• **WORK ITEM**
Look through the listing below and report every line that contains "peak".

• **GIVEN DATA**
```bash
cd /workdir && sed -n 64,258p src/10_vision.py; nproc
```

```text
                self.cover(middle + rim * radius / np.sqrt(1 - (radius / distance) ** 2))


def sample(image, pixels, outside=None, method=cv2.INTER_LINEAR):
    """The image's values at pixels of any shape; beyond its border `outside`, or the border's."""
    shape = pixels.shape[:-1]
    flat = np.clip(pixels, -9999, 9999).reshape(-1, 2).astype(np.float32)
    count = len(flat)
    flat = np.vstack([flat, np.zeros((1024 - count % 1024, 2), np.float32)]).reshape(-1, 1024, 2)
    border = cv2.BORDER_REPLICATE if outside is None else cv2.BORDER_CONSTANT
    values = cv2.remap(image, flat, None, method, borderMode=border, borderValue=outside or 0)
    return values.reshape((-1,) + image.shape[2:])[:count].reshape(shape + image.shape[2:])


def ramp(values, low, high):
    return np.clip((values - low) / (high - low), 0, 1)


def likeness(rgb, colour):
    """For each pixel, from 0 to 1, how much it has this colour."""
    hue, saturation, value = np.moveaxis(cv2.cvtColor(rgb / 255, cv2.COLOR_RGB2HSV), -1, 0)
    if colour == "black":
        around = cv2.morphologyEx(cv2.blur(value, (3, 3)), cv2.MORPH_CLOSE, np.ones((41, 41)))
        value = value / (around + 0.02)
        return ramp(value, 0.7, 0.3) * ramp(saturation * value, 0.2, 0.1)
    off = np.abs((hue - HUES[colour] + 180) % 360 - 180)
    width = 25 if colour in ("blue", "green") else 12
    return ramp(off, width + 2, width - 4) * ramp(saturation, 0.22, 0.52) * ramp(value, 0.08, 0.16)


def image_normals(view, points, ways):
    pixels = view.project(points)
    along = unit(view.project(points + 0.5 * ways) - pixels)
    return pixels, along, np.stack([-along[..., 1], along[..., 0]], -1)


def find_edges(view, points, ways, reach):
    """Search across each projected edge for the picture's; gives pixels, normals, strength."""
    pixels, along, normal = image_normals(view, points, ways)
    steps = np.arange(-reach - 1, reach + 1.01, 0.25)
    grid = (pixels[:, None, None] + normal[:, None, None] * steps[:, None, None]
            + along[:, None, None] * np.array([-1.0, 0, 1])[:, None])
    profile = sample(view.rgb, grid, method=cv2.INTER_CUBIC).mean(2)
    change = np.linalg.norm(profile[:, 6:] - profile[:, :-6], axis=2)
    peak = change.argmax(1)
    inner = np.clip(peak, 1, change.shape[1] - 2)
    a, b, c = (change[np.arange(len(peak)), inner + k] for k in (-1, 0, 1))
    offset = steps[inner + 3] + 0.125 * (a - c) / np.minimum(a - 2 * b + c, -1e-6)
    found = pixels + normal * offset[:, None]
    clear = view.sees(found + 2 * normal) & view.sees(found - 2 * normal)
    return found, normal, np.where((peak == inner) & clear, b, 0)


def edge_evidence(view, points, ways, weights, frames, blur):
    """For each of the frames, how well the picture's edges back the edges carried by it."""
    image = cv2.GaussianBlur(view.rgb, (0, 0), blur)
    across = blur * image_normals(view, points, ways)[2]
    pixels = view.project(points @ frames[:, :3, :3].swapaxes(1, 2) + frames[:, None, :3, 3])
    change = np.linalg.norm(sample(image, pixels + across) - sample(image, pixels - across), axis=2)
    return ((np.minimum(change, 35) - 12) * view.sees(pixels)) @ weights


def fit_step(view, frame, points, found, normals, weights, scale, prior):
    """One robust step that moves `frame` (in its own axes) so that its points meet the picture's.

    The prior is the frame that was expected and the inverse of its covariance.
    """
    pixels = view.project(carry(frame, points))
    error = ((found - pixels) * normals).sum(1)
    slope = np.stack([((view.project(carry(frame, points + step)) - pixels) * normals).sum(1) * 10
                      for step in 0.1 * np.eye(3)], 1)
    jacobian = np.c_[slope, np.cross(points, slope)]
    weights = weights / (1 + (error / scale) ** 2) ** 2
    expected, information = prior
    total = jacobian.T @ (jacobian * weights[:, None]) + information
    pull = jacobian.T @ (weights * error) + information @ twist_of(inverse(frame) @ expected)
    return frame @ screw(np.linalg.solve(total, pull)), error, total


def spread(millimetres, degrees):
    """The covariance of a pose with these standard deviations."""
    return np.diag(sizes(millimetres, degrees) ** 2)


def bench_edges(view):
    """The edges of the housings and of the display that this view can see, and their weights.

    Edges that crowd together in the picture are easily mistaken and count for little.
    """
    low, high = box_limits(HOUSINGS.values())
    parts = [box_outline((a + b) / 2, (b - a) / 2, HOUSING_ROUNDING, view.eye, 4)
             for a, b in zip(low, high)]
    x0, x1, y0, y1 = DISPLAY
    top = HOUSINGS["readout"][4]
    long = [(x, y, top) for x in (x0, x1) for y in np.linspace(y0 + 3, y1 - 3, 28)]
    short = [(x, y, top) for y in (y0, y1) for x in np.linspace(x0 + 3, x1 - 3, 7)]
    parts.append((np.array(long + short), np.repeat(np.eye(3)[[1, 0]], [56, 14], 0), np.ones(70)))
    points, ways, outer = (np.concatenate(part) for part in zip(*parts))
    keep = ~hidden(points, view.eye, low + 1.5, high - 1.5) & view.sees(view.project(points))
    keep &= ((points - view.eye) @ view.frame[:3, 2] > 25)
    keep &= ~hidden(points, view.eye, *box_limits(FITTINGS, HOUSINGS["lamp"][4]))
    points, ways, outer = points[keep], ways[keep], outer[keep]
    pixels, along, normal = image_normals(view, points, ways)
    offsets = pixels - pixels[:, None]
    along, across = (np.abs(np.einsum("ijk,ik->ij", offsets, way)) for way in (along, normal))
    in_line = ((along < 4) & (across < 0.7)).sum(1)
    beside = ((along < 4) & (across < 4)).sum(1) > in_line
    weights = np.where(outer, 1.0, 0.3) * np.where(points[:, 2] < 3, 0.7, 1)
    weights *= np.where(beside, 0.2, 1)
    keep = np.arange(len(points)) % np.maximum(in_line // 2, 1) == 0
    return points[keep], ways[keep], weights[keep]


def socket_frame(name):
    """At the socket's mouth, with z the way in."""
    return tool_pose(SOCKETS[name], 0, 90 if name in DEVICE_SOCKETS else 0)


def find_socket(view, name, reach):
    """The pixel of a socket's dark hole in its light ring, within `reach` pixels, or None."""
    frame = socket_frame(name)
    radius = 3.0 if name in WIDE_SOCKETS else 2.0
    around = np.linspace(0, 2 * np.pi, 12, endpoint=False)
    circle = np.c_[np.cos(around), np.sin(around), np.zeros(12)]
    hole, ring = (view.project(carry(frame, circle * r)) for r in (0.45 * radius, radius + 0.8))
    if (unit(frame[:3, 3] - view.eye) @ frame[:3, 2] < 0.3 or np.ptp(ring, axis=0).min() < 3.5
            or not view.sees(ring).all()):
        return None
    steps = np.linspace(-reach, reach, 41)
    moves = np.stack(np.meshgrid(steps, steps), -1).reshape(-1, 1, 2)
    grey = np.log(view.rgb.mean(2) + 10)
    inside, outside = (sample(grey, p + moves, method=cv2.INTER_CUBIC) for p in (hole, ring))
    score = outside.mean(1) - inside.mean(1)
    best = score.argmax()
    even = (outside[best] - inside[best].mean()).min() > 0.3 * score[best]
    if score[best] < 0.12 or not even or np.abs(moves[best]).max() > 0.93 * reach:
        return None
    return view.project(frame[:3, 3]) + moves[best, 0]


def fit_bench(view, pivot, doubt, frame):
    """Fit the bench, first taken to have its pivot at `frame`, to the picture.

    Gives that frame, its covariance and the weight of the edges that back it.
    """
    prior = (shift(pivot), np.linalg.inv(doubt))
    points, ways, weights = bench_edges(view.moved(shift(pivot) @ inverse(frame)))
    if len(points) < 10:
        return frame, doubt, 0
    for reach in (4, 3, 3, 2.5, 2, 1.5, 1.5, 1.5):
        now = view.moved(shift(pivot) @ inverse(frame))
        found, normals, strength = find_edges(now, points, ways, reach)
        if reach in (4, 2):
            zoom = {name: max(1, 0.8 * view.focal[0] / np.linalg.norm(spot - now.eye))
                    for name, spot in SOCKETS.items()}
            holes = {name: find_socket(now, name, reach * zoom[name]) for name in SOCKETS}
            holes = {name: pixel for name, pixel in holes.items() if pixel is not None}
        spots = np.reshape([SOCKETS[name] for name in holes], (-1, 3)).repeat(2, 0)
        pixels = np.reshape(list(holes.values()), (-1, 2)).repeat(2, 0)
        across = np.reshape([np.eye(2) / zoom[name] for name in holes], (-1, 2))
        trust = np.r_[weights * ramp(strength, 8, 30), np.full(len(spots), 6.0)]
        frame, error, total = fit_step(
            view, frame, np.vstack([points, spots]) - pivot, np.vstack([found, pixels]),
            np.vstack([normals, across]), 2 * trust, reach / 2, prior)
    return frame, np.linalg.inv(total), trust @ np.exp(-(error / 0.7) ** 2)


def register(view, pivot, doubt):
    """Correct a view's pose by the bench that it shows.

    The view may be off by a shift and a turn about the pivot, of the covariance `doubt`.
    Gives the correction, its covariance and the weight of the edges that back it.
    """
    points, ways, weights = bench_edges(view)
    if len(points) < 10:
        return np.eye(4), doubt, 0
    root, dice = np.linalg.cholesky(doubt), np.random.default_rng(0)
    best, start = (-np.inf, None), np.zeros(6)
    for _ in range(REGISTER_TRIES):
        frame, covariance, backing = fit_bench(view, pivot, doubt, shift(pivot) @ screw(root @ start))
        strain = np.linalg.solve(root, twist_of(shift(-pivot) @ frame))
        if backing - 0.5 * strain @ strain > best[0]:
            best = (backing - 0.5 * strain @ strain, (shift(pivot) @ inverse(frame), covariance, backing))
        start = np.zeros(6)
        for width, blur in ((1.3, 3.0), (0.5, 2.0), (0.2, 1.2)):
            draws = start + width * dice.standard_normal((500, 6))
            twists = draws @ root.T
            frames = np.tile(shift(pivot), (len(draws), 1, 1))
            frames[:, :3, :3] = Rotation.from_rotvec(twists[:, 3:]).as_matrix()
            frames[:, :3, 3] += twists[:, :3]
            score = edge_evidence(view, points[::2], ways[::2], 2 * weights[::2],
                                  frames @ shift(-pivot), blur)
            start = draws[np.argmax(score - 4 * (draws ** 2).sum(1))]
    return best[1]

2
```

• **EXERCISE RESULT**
    peak = change.argmax(1)
    inner = np.clip(peak, 1, change.shape[1] - 2)
    a, b, c = (change[np.arange(len(peak)), inner + k] for k in (-1, 0, 1))
    return found, normal, np.where((peak == inner) & clear, b, 0)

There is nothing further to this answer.